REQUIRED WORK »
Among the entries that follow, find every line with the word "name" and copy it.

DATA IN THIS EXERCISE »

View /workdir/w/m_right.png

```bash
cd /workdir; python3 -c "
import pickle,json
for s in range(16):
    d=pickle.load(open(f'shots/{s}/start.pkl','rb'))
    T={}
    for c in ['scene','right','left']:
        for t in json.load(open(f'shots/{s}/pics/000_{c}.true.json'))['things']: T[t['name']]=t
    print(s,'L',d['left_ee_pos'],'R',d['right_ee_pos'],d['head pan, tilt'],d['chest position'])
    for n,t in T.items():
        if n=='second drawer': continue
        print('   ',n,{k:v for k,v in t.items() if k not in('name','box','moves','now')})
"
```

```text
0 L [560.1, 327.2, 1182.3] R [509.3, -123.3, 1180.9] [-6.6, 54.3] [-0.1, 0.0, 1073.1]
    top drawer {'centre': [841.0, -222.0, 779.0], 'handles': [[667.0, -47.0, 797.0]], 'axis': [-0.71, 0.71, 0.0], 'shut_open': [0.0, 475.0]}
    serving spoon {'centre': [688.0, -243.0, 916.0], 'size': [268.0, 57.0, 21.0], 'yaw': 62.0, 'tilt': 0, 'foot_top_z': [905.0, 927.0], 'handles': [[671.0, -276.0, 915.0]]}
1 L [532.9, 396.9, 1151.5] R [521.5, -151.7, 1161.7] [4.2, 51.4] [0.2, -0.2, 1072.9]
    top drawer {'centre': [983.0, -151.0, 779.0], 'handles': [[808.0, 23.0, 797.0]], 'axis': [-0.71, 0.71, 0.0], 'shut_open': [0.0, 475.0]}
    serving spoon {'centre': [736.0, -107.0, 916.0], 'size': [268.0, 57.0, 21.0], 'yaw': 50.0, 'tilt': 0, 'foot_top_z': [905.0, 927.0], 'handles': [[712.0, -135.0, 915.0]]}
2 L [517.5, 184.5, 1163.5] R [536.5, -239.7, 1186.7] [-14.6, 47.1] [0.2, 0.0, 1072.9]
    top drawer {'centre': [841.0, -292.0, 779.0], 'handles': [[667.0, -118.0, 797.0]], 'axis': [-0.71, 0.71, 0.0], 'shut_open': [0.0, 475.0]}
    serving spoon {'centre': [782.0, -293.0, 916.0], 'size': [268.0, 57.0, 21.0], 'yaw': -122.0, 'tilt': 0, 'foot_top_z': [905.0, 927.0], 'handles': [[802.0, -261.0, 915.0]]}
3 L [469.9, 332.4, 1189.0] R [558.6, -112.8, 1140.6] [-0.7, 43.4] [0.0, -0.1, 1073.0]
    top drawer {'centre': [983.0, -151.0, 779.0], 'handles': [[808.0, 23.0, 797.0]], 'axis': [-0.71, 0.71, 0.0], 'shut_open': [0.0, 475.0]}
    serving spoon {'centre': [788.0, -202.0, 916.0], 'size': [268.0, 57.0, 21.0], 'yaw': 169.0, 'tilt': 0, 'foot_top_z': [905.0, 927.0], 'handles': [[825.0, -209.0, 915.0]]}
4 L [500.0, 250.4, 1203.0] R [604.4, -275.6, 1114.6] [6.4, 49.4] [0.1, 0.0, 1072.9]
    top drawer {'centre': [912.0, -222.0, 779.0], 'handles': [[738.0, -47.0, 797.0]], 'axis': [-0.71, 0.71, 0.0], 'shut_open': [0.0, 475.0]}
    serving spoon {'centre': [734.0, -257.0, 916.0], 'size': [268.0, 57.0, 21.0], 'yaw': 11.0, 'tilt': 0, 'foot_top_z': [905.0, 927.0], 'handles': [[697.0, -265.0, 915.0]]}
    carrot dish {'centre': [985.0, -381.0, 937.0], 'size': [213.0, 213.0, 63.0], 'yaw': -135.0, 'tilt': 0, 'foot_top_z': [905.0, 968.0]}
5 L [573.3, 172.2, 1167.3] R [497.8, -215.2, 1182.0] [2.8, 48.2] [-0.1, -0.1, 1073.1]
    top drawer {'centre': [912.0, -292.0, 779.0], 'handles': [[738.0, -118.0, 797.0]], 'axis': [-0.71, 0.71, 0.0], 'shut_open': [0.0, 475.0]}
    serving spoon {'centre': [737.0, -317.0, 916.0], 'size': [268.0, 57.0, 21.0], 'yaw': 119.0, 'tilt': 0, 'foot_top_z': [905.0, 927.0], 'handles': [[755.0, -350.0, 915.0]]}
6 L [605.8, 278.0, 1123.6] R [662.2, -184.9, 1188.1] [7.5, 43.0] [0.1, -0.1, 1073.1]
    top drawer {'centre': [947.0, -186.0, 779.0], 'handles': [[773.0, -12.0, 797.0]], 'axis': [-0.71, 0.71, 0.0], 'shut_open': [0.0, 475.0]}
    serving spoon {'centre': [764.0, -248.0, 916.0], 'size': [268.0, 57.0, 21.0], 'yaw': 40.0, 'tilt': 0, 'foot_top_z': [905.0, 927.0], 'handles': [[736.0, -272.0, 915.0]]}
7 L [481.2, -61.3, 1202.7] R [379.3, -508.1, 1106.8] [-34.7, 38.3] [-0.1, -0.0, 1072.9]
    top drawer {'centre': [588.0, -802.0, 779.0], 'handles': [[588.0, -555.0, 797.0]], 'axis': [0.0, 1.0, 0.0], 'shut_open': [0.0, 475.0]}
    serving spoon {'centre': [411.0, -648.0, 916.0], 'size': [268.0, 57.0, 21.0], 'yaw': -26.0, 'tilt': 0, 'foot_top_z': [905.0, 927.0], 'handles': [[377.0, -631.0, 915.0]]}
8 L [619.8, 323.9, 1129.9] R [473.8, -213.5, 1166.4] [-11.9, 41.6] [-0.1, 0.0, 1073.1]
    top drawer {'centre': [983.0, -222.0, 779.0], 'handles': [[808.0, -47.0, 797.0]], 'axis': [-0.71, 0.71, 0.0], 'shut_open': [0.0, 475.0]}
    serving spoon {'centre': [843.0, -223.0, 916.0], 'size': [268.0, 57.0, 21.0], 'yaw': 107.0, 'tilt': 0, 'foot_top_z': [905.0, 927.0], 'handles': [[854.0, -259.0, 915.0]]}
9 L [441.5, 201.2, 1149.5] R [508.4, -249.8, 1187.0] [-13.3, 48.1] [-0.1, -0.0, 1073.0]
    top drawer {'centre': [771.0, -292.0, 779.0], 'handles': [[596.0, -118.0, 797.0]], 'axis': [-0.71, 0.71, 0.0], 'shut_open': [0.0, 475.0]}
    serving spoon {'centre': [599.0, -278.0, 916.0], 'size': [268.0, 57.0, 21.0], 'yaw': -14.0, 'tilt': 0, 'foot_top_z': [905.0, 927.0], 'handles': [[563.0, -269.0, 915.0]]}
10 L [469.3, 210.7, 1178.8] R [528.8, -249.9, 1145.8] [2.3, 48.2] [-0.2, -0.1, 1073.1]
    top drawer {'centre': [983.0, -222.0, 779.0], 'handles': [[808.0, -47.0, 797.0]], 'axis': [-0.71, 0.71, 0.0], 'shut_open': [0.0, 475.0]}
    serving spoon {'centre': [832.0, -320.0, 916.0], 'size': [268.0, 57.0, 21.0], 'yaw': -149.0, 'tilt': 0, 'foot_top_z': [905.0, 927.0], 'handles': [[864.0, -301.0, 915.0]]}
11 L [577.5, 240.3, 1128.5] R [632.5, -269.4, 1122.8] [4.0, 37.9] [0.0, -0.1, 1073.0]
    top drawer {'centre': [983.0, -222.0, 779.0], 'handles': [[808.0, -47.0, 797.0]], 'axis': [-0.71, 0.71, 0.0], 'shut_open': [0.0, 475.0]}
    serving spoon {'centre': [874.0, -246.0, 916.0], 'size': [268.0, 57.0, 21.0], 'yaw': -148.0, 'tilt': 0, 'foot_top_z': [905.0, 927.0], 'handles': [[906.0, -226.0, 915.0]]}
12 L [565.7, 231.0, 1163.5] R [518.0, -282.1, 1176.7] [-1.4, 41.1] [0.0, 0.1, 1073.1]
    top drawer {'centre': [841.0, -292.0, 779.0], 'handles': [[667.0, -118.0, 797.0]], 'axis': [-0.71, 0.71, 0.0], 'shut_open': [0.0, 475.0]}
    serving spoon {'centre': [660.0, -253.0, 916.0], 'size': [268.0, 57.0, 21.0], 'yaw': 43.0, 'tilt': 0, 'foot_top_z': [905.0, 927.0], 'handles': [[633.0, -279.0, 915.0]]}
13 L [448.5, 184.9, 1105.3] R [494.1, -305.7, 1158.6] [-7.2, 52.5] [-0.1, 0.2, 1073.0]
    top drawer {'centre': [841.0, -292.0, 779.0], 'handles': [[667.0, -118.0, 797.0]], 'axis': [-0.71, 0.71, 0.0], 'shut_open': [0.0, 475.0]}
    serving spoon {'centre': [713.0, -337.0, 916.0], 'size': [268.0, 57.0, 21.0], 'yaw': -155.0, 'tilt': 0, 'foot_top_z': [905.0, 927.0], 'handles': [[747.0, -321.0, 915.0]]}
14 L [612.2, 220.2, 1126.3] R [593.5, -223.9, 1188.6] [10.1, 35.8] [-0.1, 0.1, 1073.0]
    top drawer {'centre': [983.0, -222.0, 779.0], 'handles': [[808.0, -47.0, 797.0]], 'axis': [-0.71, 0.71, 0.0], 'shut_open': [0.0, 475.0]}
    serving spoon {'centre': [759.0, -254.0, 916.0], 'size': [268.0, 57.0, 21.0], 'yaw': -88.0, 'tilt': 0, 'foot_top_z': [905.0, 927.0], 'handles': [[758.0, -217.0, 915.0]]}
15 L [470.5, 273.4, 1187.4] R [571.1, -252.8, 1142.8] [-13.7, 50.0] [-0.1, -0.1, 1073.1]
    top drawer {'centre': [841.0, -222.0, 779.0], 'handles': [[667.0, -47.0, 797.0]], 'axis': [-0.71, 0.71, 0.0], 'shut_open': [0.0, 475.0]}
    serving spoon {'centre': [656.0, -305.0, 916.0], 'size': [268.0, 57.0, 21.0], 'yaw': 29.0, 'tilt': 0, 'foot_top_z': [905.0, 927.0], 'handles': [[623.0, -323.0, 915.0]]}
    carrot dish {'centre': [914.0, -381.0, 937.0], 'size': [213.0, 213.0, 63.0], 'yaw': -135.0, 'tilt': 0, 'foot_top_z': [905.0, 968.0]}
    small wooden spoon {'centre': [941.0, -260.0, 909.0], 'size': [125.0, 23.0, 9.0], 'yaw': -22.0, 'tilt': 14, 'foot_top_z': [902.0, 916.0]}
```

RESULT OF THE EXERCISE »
        for t in json.load(open(f'shots/{s}/pics/000_{c}.true.json'))['things']: T[t['name']]=t
        print('   ',n,{k:v for k,v in t.items() if k not in('name','box','moves','now')})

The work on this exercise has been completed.